Italy is open for penguin business

17

Author: Marco Fioretti

Last week saw the first Italian edition of LinuxWorld Conference & Expo. For three days the Crowne Plaza Hotel in Milan was filled with stuffed penguins and lots of people presenting and discussing Linux.

This Expo was a good occasion to check the status of the current relationship between free and open source software and Italian public administrations of any size and scope. To sum it up, it looks promising, but it’s still schizophrenic. From talk to talk, visitors noted that public administrations are required by a government directive to make documents available in non-proprietary formats, and that digital signatures can be exchanged with the central administration through Linux. One hour later, however, one would learn in the next room that there is only one obstacle that prevents chambers of commerce and other regional support structures from a complete migration to Linux: Businesses and private citizens are required to send lots of forms to many public central offices, and quite often, such documents can be generated only with Windows executables, released by the administration two or three days before the deadline. Of course, not all of them even work on the same version of Windows or Microsoft Office.

This confusion damages everybody. There are still too many government offices that can produce their own directives or software applications without any control by or interaction or coordination with the others. The first thing needed to play on a level field, without wasting time and money, is clear laws and governments directives. The criteria for design and acceptance of any software in any public administration must be defined without ambiguities and conflicts. This has been requested by nobody less than Microsoft, during the discussion on open standards between Senator Fiorello Cortiana and Pier Luigi Dal Pino, responsible for government relationships of Microsoft Italy.

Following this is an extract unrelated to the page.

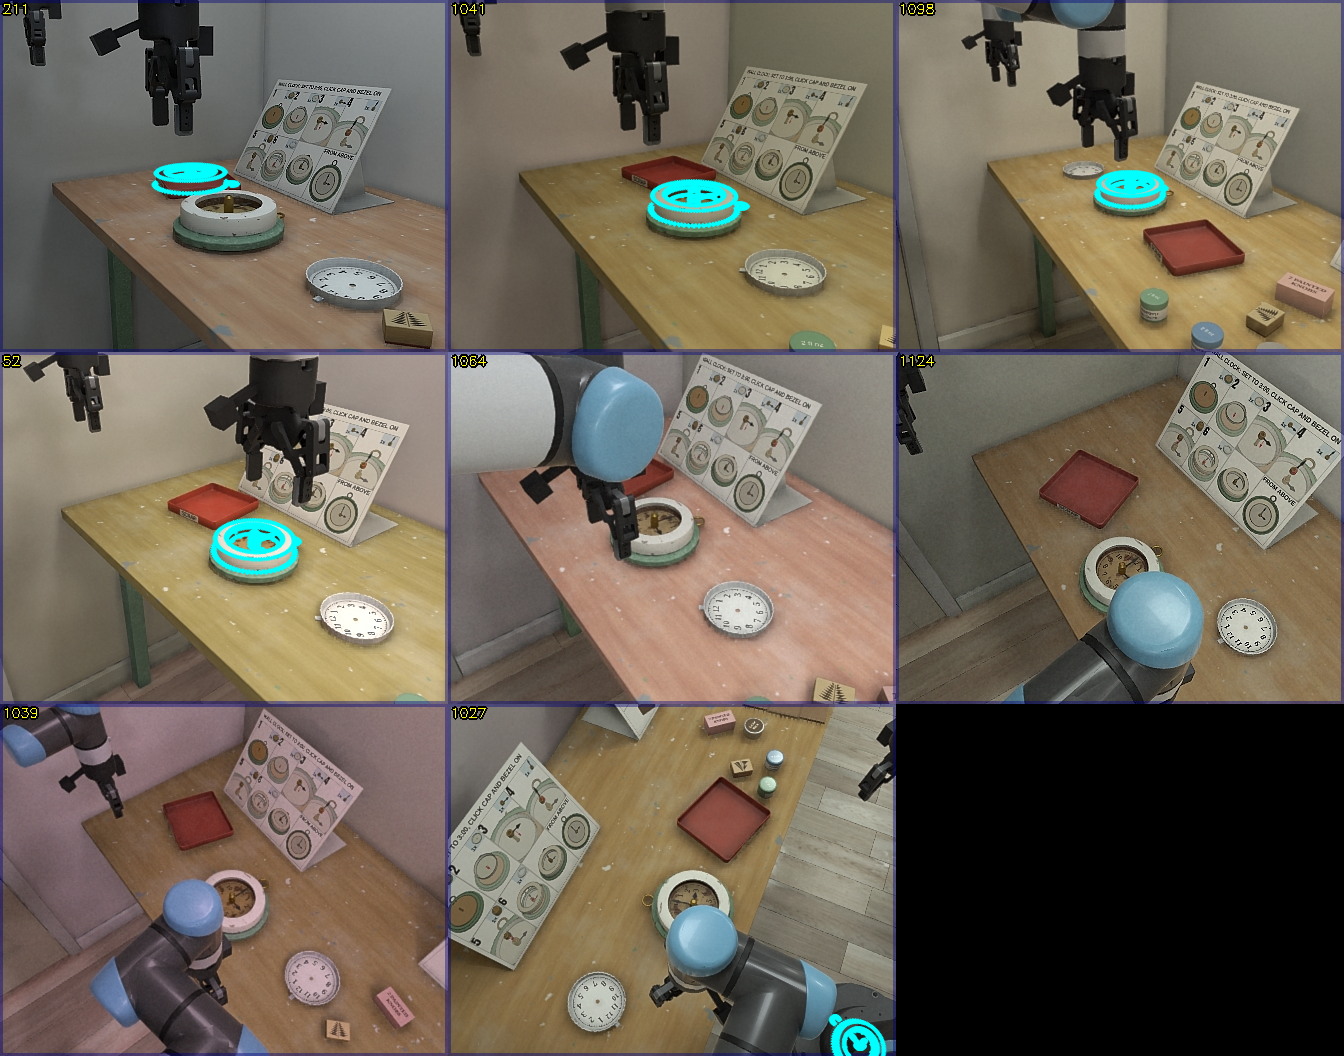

Listening to the experiences of several system administrators that have migrated their users to GNU/Linux desktops, I confirmed that the so-called costs of migration to OpenOffice.org and/or penguin-based systems are often overrated or different from what is usually said, at least in the Italian (and others, I’d suspect) public administrations. Many employees have been moved directly from 3270 terminals to Mandrake or SUSE desktops; if and when training was needed, it was to use the GUI, any GUI, and not to switch from proprietary ones. Other departments have just replaced old Pentium boxes running Microsoft Office 97 with P4 computers running OpenOffice.org, without telling anybody. Re-training and support were actually needed only for those very few users who were running huge spreadsheets or Microsoft Access databases.
  
The exhibit area hosted big and small companies side by side. The central area and its wider stands were predictably occupied by the Italian branches of the usual big players: in alphabetical order, Dell, HP, IBM, Novell, Red Hat, SGI, and Sun. They were surrounded by a
varied and interesting bunch of Italian small and medium businesses using Linux in different ways, including commercially supported localized distributions, firewall and server appliances, surveillance systems, accounting software, and turnkey hardware and software installations for school LANs. There really was something for everybody. There were even three or four Italian Linux magazines.

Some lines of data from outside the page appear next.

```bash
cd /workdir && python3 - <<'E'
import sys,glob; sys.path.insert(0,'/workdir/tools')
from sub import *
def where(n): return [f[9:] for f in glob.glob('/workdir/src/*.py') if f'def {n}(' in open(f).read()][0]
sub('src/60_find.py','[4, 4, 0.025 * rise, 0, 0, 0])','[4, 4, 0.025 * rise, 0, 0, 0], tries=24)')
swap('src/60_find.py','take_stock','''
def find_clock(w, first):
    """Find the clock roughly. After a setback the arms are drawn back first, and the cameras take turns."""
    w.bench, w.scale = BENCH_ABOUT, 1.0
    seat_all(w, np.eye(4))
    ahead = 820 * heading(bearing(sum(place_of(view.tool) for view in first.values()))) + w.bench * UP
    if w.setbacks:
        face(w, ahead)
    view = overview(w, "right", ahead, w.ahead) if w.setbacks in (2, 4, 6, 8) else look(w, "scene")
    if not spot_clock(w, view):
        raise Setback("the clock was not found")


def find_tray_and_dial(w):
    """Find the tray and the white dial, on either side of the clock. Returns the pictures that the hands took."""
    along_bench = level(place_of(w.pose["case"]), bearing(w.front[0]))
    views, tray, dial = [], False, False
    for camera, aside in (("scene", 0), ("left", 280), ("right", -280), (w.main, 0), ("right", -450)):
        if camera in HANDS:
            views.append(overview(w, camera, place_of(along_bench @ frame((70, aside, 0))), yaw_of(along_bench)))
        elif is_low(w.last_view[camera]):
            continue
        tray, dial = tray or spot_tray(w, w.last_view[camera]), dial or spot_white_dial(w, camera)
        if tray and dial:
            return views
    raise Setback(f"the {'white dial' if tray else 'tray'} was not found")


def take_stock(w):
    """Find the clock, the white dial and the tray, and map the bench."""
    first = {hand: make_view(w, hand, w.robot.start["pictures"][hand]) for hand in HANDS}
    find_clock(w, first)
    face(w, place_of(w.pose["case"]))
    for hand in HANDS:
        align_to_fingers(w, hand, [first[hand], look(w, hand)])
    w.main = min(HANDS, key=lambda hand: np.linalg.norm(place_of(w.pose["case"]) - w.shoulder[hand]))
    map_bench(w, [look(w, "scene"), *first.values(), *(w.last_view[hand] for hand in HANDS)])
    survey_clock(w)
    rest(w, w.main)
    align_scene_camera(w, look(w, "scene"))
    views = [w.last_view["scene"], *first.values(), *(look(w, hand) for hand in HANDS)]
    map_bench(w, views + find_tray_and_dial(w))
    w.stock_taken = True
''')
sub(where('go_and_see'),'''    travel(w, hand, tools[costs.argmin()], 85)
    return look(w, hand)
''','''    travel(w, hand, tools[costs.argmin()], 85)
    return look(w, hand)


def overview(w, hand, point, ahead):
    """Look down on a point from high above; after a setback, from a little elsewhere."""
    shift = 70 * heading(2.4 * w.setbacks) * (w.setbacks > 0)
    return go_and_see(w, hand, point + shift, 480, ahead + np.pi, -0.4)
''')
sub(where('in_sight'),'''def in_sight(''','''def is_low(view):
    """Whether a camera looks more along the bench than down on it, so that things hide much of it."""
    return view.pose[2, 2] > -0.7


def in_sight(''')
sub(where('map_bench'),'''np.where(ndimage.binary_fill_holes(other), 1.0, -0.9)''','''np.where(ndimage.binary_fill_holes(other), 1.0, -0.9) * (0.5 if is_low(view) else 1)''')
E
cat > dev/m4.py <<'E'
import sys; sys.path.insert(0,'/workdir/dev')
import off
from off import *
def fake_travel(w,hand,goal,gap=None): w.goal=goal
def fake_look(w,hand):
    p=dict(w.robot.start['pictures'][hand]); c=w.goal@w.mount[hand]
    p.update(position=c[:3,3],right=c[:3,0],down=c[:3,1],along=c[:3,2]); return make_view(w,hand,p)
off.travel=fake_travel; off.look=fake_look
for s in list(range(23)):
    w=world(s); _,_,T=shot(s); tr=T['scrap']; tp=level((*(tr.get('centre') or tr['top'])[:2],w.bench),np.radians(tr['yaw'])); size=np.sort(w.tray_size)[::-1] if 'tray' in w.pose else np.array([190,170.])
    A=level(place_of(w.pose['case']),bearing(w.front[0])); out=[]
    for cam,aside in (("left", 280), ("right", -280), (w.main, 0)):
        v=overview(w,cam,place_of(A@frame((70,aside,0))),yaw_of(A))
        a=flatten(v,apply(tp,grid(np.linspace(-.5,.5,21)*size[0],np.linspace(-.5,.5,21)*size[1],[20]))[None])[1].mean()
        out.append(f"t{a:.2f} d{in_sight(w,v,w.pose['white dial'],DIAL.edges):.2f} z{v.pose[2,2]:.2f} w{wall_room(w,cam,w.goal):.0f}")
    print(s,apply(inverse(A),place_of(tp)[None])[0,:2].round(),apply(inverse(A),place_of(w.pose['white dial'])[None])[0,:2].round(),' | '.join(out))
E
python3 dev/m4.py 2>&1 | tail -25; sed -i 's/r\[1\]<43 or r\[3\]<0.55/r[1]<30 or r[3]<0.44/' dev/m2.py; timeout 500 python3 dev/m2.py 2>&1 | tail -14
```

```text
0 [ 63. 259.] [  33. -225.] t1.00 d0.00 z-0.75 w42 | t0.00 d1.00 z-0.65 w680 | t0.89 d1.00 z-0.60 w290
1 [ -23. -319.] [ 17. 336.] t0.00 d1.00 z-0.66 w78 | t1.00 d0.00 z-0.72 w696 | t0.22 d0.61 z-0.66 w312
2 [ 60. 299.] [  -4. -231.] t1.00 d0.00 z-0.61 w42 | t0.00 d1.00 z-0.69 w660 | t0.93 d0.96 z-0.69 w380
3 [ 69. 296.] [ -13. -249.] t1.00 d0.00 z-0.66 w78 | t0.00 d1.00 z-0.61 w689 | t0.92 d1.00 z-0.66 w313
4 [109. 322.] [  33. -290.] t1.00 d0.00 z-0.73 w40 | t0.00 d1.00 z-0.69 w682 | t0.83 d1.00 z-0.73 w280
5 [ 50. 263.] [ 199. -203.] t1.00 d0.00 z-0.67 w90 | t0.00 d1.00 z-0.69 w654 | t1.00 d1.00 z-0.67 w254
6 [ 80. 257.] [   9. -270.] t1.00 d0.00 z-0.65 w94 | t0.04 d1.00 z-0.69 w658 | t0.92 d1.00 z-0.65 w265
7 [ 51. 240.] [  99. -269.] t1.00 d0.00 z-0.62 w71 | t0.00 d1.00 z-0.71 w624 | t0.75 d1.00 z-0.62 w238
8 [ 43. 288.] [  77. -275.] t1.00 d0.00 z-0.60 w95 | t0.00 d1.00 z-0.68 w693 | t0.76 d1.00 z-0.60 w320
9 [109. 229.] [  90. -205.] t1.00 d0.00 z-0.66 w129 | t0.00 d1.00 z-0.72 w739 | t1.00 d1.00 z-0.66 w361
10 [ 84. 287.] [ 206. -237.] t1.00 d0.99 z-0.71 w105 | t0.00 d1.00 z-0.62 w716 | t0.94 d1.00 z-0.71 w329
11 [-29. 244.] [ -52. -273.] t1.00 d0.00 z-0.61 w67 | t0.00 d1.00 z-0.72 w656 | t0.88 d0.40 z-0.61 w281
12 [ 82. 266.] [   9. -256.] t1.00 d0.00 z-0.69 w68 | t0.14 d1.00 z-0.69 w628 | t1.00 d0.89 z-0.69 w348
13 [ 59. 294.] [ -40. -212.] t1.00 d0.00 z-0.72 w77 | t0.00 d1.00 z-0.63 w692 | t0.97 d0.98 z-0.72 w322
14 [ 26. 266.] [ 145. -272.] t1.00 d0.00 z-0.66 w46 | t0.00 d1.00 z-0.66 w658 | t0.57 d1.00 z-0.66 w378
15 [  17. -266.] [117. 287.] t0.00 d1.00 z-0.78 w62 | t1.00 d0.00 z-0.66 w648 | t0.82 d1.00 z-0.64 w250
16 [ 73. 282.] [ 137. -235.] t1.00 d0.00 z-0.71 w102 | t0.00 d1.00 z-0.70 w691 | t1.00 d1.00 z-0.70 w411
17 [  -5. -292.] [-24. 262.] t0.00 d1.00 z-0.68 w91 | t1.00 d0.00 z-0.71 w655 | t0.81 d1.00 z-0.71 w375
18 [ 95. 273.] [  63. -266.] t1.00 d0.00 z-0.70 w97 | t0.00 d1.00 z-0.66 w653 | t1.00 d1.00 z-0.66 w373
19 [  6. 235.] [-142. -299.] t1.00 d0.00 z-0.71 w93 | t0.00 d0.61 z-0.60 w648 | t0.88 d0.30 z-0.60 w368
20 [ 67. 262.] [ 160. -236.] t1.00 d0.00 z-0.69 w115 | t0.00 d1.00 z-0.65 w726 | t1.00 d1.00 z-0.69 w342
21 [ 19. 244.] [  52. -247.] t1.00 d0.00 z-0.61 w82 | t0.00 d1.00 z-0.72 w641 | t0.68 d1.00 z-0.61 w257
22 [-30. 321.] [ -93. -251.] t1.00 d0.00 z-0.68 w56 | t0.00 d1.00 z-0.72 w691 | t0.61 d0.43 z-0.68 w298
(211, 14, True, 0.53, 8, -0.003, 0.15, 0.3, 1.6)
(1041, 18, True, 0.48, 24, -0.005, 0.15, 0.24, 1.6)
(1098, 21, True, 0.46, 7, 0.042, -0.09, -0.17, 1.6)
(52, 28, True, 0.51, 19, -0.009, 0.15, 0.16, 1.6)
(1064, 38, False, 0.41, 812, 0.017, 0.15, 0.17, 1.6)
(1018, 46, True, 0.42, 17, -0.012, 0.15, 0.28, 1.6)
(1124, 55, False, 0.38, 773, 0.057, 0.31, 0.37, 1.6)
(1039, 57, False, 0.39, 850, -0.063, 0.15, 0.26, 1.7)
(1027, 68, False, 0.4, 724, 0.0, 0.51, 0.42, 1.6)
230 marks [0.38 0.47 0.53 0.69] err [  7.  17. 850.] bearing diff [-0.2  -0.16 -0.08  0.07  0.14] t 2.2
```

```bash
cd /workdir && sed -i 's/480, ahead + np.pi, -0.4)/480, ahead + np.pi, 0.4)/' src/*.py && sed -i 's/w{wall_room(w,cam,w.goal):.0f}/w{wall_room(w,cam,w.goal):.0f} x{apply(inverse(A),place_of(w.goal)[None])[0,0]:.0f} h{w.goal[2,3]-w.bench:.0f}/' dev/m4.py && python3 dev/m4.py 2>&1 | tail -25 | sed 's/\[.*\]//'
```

The first thing that caught the eyes of attendees was the presence in the hall of some alien
creatures. Imagine a cyborg that looks like a human being with a vacuum cleaner soldered on his back. A quick second look showed that the vacuum was actually an harmless DVD player backpack, complete of speakers and, on top of a one-meter pole, an LCD screen advertising the Looking Glass interface and the Java Desktop System from Sun Microsystems. I was finally been able to see and try Looking Glass. It looks darn cool, even if the fonts were certainly not the best I’ve seen on *nix. Moving windows in all directions and angles is a lot of fun.  I’m uncertain what the real advantage of the software is, at least until they make 3D mice and 3D-enabled applications, but it is cool.

Two differences between the Italian expo and the parent show in USA were probably the presence of smokers in the hall here and the absence of people surfing the Net via Wi-Fi from their laptops. Among the attendees, mature business people in formal suits predominated over younger geeks. The Linux community was given a corner in the basement, in a room called the .org Pavilion. This was probably because the event was explicitly organized with a professional
focus. Now, even in Italy, it is very clear that Linux and the whole free and open source
movements are not some weird kids’ hobby anymore. There is serious money to be saved or made through it, and lawmakers have even more important reasons than money to support them. This is hardly news, and the Italian 2004 Expo is far from being the first local event where this has been said, but is probably the first of such relevance here.

Personally (shameless plug for non-profit project ahead!) I presented the current status of the RULE Project, now beta testing the slinky installer for Fedora Core 2. I have also met the folks of Progetto Lazzaro, who may use RULE in the future in their business based on recycled computers for schools. My presentation, together with all the others made at the show, should be available on the Expo Web site in a few days.